The company has said that decades of studies have shown Roundup and glyphosate are safe for human use.

Wednesday’s settlement would cover future claims brought by individuals who have been diagnosed with non-Hodgkin’s lymphoma and were exposed to Roundup before their diagnosis. The settlement also includes benefits for people who were exposed to Roundup and develop the cancer in the future.

Roundup, which Monsanto first brought to the market in 1974, is widely used by farmers across the United States and Brazil, alongside crops that are genetically engineered to withstand the its herbicidal effect.

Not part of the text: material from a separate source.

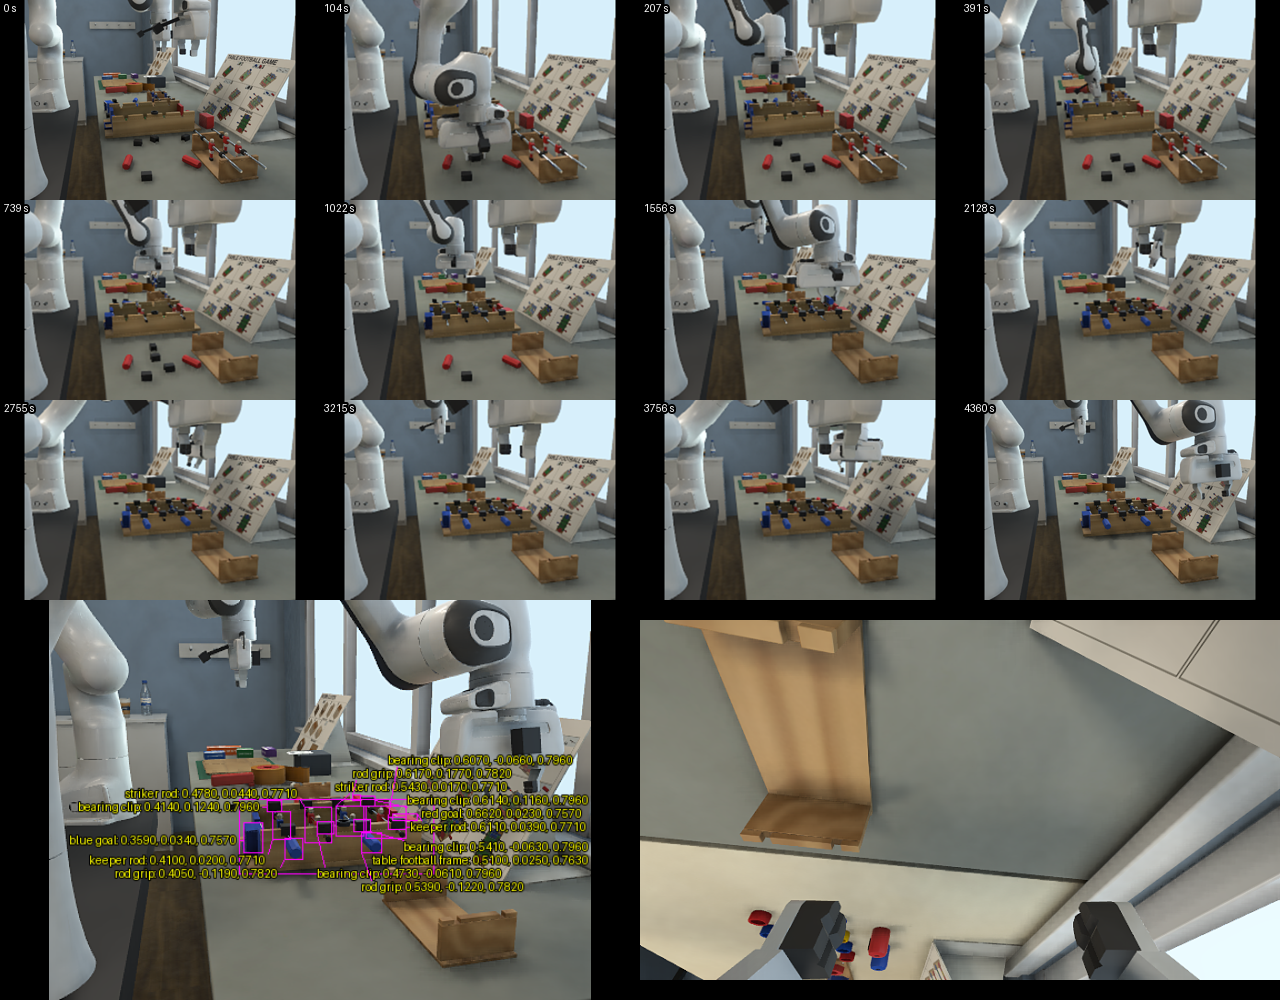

Glyphosate will remain on the market. Bayer agreed to seek permission from the U.S. Environmental Protection Agency to provide a reference link on labels so consumers can find scientific studies on the weedkiller.

Under the proposed plan, Bayer will provide $2 billion for a four-year period as compensation and to cover outreach and diagnostic assistance. Future claimants could receive up to $200,000 under the deal.

The parties can agree to extend the settlement period.

The company said the settlement amount was disclosed last year.

The agreement must be approved by U.S. District Court Judge Vince Chhabria in San Francisco.

Chhabria in June questioned the legality of a prior settlement plan that Bayer proposed, which envisioned creating a panel of scientists who would rule on the viability of claims.

Under the revised deal, anyone who does not make a claim during the four-year period would then be able to sue in court, according Elizabeth Cabraser, an attorney for the proposed class. She also said anyone diagnosed with non-Hodgkin’s lymphoma who does not like their compensation offer under the class plan can go to the court system and try for a better result.

In June, Bayer reached a wider $9.6 billion settlement that would resolve the bulk of the more than 100,000 U.S. lawsuits that were already filed over Roundup.

Bayer’s stock has been battered by the litigation, but also by billions of euros in writedowns, and a bleaker profit outlook, in large part related to the $63 billion Monsanto takeover.

The group last year announced 9.25 billion euros in impairment charges on agricultural assets and shocked markets by predicting a slight decline in core earnings per share in 2021 on weaker demand by farmers.